Não seria educado ficar olhando muito. Liu Xin'an desviou o olhar para a garota.
— Mostre o caminho, por favor.
— Claro.
Talvez fosse o ar de segurança que Liu Xin'an transmitia, mas ela parecia menos desconfiada e mais à vontade do que antes. Guiou-o até a sala. O estilo ali era semelhante ao restante da casa, mas, no escuro, Liu Xin'an não conseguia distinguir tudo.
A garota pegou o celular, ligou a lanterna e apontou para o teto.
— É ali, consegue alcançar?
Liu Xin'an esticou o braço, avaliou a distância e perguntou:
— Você tem uma cadeira mais alta?
— Tenho sim.
Ela foi até a cozinha e trouxe uma cadeira.
Não era muito alta, mas servia. Liu Xin'an pegou a cadeira, colocou-a sob a luminária, subiu e, ficando na ponta dos pés, conseguiu tocar o teto.
— Pode ser. Onde está a luminária reserva?
— Ah! Está no depósito, espere só um instante!
Animada por finalmente ver seu problema próximo da solução, a garota saiu apressada e logo voltou com a luminária nova.
Ainda bem que tinha uma de reserva, ou a sala ficaria no escuro. Na verdade, mais do que confiar em técnicos ou amigos, agora ela preferia contar com aquele estrangeiro, que talvez nada soubesse sobre ela.
Sentia-se uma pessoa ruim e, por isso, aproveitava enquanto sua verdadeira identidade ainda era desconhecida para pedir favores sem culpa.
Liu Xin'an pegou a luminária, conferiu a distância e então olhou para ela:
— Hum... pode desligar a energia?
A garota, um pouco emocionada, ficou completamente vermelha de vergonha. Rapidamente assentiu, apertando os lábios, constrangida pelo esquecimento.
Claro, trocar uma luminária exige desligar a energia... Como pôde esquecer?
Com um clique, ela desligou o disjuntor. A casa mergulhou no escuro. Logo um facho de luz surgiu — o do celular dela, iluminando o teto e a luminária.
Liu Xin'an, na ponta dos pés, retirou a luminária queimada e encaixou a nova. Fixou tudo com a chave de fenda e, por fim, colocou a tampa no lugar.
— Pronto, pode ligar e testar.
— Vou religar, você não está com a mão na luminária, né?
— Não, pode ligar.
Com um estalo, a sala se iluminou. Liu Xin'an suspirou aliviado, desceu da cadeira e alongou os ombros doloridos de tanto tempo erguendo os braços.
A luz acesa trouxe à garota um sorriso radiante; emocionada, ela agradeceu várias vezes com reverências, recebendo um gesto displicente de Liu Xin'an.
— Somos vizinhos, não precisa agradecer tanto.
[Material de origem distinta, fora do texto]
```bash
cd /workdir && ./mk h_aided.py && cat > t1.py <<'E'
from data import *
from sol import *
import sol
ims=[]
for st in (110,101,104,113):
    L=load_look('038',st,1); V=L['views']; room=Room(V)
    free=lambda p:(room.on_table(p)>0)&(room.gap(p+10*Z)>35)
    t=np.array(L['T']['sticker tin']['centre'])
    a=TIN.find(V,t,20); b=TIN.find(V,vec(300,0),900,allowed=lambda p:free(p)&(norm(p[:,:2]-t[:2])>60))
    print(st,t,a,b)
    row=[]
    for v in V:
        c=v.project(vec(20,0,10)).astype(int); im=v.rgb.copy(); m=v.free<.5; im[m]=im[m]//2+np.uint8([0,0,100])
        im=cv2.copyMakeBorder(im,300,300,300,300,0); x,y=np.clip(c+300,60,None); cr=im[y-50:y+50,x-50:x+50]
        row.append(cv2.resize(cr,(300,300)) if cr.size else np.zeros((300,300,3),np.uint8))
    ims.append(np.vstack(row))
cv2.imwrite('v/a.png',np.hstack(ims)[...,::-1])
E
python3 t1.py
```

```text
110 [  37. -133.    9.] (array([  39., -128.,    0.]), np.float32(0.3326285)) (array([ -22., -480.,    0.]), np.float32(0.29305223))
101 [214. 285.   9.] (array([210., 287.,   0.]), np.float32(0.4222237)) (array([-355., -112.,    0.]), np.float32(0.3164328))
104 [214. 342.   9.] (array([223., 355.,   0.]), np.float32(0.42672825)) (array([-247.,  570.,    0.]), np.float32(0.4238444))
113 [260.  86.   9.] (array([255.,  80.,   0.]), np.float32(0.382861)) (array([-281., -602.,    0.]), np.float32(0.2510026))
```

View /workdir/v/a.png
Se morar sozinha e precisar de ajuda de novo, é só chamar.
— Muito obrigada, de verdade. Aguarde só um instante.
Ela correu para o depósito, grata, pensando em trazer um álbum próprio para presentear o vizinho. Mas, ao encarar a capa, com sua imagem produzida e impecável, o entusiasmo foi se esvaindo. Por fim, suspirou e pegou um pequeno enfeite ao lado.
Se pudesse, preferia não revelar sua identidade a ele. Fazia tanto tempo que não sentia um olhar tão livre de julgamento.